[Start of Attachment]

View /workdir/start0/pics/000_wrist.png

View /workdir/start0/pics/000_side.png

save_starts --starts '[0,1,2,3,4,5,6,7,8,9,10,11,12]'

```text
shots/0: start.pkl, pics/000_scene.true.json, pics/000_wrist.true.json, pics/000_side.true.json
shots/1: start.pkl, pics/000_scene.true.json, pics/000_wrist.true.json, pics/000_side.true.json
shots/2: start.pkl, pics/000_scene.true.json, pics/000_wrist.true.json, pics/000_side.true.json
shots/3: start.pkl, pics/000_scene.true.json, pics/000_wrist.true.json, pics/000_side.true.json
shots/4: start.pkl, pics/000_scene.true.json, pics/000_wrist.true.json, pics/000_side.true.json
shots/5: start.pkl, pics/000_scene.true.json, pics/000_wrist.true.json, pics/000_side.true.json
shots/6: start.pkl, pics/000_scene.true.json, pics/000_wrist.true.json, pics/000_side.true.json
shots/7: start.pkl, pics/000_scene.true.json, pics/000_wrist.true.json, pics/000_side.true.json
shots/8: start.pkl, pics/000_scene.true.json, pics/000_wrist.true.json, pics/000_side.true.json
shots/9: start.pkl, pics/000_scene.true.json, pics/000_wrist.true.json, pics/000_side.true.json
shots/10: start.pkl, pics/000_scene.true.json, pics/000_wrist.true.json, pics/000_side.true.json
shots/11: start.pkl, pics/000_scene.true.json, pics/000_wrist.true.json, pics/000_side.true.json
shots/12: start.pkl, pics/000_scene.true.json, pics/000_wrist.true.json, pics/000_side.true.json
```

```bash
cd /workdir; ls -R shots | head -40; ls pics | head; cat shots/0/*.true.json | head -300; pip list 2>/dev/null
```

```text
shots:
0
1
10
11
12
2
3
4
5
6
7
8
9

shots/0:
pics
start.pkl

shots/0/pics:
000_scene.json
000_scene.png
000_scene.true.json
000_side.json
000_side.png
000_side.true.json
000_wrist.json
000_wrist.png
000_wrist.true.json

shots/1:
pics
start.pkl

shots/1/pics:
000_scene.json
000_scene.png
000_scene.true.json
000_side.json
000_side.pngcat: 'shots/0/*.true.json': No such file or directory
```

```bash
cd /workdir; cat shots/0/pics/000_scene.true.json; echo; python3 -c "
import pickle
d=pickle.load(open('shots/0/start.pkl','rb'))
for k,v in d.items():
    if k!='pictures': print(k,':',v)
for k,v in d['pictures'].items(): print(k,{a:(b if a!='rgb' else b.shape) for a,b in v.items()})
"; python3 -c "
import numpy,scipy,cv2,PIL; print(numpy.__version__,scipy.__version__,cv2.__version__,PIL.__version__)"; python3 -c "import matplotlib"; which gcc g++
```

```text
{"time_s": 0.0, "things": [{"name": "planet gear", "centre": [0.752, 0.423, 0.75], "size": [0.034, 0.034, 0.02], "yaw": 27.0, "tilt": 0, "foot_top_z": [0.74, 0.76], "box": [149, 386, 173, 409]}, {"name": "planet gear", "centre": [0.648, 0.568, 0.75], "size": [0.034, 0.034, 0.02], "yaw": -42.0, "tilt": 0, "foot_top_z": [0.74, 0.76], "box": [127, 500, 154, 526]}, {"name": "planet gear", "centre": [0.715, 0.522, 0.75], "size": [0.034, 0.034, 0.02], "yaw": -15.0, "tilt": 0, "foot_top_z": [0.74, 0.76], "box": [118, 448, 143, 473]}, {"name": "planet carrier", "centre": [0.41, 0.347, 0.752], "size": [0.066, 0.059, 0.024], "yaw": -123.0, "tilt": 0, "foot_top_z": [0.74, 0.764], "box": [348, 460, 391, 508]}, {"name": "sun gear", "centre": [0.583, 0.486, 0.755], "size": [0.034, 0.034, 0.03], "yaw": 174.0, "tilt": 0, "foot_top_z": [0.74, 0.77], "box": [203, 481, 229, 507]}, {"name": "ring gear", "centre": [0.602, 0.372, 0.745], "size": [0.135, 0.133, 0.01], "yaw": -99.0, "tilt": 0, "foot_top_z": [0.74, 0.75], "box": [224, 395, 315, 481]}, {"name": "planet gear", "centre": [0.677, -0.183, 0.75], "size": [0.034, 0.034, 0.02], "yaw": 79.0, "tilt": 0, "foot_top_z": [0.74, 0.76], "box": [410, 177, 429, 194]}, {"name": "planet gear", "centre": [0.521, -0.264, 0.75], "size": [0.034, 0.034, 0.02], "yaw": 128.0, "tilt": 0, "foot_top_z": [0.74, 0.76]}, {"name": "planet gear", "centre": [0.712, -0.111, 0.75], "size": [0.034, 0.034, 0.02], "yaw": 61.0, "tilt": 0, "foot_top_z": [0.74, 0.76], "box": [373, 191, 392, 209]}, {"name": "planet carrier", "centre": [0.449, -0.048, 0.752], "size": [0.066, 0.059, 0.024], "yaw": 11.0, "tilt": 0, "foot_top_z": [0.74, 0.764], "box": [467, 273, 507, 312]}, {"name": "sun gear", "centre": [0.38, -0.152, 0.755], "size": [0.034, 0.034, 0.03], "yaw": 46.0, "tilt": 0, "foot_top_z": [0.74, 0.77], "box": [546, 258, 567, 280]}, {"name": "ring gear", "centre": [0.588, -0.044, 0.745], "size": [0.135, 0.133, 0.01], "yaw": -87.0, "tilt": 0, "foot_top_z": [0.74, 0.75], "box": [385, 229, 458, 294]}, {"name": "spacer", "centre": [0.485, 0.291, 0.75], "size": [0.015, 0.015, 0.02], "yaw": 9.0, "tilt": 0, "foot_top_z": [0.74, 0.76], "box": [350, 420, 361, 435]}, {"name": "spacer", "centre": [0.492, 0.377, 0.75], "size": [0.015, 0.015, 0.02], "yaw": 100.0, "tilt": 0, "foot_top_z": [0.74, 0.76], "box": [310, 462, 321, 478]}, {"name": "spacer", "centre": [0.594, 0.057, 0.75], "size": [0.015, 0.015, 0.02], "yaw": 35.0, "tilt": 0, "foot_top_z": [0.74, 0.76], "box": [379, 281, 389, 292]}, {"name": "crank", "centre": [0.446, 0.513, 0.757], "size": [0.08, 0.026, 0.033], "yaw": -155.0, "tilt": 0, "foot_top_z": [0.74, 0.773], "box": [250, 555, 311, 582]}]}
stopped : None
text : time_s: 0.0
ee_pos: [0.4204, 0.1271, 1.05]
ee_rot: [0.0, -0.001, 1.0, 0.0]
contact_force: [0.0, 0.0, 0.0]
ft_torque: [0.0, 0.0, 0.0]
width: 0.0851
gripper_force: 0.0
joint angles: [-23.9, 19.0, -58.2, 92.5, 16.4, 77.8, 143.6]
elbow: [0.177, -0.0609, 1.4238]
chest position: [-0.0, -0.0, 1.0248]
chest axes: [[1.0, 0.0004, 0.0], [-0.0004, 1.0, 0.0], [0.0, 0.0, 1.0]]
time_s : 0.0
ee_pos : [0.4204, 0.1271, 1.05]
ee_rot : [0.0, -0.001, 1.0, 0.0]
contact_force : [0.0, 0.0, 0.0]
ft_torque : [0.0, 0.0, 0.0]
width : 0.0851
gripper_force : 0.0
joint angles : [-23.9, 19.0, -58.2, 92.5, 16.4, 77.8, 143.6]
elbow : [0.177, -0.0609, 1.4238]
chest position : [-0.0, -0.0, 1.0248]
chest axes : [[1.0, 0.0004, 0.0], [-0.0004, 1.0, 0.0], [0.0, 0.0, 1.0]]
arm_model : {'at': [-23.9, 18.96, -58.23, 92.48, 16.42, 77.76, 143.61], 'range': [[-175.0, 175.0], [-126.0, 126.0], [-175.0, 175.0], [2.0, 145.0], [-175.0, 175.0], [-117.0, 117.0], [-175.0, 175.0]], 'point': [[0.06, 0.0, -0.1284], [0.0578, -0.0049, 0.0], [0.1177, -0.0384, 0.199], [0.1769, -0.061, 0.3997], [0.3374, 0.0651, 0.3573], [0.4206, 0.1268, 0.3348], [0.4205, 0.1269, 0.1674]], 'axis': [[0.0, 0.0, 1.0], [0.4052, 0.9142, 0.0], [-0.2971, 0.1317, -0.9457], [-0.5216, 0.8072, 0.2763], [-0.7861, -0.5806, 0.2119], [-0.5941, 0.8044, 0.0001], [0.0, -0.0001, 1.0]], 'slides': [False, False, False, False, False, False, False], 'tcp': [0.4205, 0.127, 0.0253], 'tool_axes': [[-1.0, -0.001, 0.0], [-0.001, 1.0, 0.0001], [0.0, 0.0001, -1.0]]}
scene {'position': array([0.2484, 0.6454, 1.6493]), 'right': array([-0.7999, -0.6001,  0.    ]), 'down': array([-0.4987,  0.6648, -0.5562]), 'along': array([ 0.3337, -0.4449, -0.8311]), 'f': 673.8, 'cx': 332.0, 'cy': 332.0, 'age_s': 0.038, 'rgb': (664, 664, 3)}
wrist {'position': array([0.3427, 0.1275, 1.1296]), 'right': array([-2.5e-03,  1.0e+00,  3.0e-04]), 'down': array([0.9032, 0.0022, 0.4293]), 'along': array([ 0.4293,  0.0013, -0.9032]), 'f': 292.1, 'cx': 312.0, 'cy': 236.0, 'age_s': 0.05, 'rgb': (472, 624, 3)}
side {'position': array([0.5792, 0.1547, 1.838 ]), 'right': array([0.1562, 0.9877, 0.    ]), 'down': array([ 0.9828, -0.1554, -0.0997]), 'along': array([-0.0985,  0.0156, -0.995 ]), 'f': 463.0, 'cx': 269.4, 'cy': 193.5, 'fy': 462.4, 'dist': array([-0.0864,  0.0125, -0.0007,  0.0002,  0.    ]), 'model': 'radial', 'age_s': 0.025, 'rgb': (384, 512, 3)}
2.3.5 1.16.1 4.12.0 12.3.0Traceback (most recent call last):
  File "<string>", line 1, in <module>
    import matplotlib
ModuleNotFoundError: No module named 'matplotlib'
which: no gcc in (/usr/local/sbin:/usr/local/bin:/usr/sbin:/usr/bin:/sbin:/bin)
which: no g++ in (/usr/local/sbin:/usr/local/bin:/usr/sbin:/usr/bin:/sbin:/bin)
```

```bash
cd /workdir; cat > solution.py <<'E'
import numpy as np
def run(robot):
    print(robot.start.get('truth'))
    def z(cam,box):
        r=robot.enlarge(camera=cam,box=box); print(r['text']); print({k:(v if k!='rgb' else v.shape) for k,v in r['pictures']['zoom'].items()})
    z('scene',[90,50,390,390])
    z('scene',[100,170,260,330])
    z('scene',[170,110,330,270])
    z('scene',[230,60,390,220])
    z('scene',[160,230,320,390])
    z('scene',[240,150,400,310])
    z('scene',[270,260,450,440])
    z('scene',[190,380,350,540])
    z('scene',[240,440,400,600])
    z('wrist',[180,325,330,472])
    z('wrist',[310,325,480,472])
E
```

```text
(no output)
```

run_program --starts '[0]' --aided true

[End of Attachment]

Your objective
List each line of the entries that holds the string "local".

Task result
which: no gcc in (/usr/local/sbin:/usr/local/bin:/usr/sbin:/usr/bin:/sbin:/bin)
which: no g++ in (/usr/local/sbin:/usr/local/bin:/usr/sbin:/usr/bin:/sbin:/bin)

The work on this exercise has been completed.